Americans sit quietly by as the Senate and House of Representatives simply announce that there will be little government action in any area until the mid-term elections in November. The cost of their salaries, staffs, benefits, travel etc. is in the hundreds of millions and they have taken the rest of the year off. We have become disinterested sheep.

“You have 300 million people on a continent 3,000 miles wide doing the best they can with their inexhaustible troubles.

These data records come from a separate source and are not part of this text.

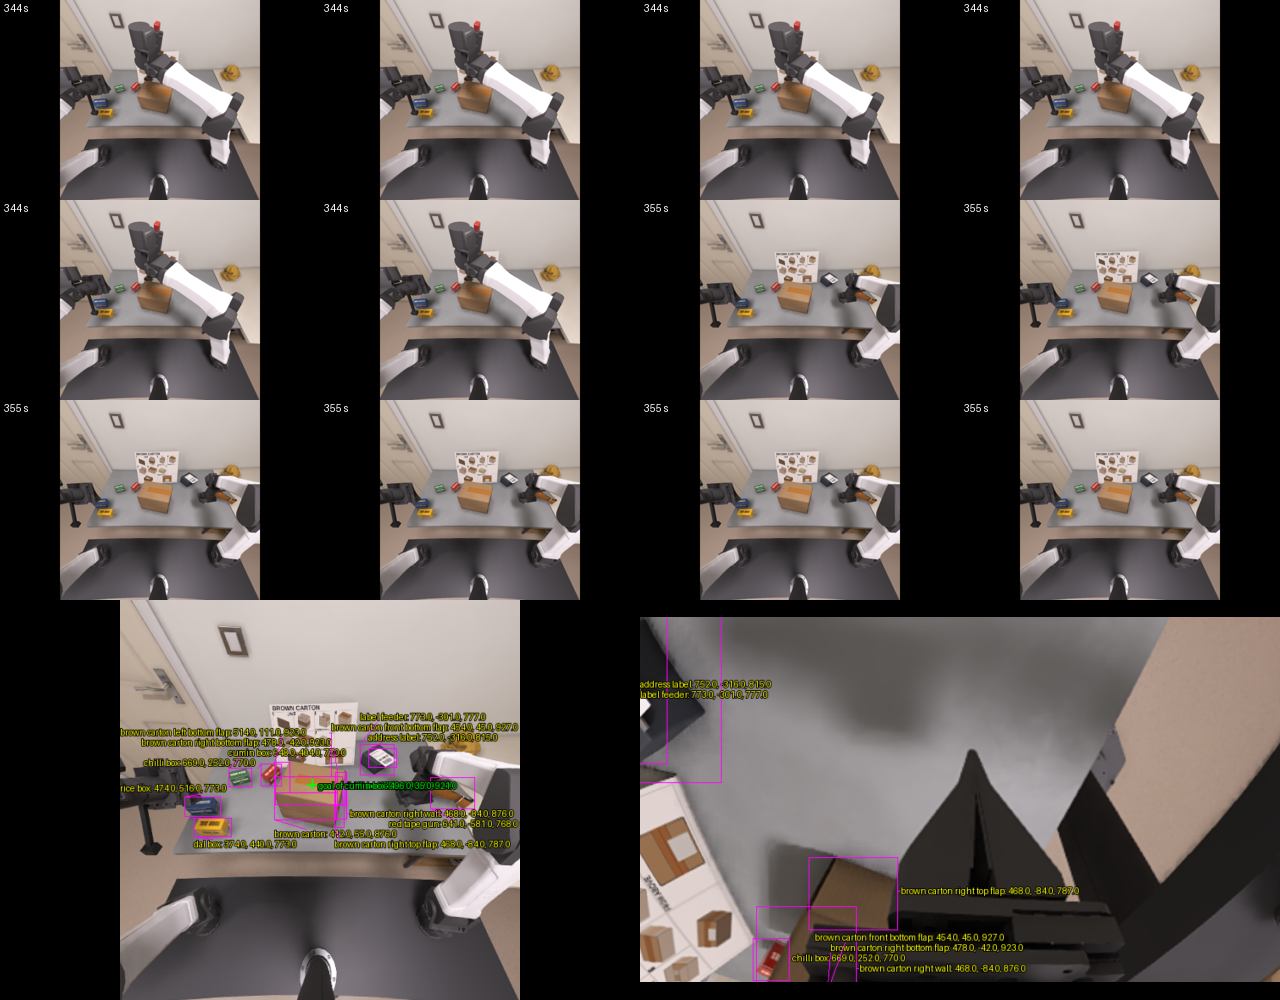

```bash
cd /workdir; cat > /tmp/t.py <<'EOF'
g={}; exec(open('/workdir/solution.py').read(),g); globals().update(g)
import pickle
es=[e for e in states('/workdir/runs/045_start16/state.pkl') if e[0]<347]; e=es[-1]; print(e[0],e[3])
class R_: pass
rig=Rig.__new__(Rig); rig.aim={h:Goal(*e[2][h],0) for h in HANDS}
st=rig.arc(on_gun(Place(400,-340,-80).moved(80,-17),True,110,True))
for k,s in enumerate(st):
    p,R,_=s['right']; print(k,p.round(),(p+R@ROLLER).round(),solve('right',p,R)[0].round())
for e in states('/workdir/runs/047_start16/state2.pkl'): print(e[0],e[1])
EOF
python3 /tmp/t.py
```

“The power of any society is with those who get to impose the fantasy. (the norms of society) It is no longer, as it was for centuries in Europe, the church that imposes its fantasy on the populace, nor is it the totalitarian superstate that imposes the fantasy, as it did for 12 years in Nazi Germany and for 69 years in the Soviet Union. Now it is the all-consuming, voraciously consumed popular culture, seemingly spawned, by of all things, freedom. The young especially live according to beliefs thought up for them by the society’s most unthinking people and by the businesses least impeded by innocent ends. Ingeniously as parents and teachers may attempt to protect the young from being drawn, to their detriment, into the moronic amusement park that is now universal, the preponderance of the power is not with them.” (But with the culture).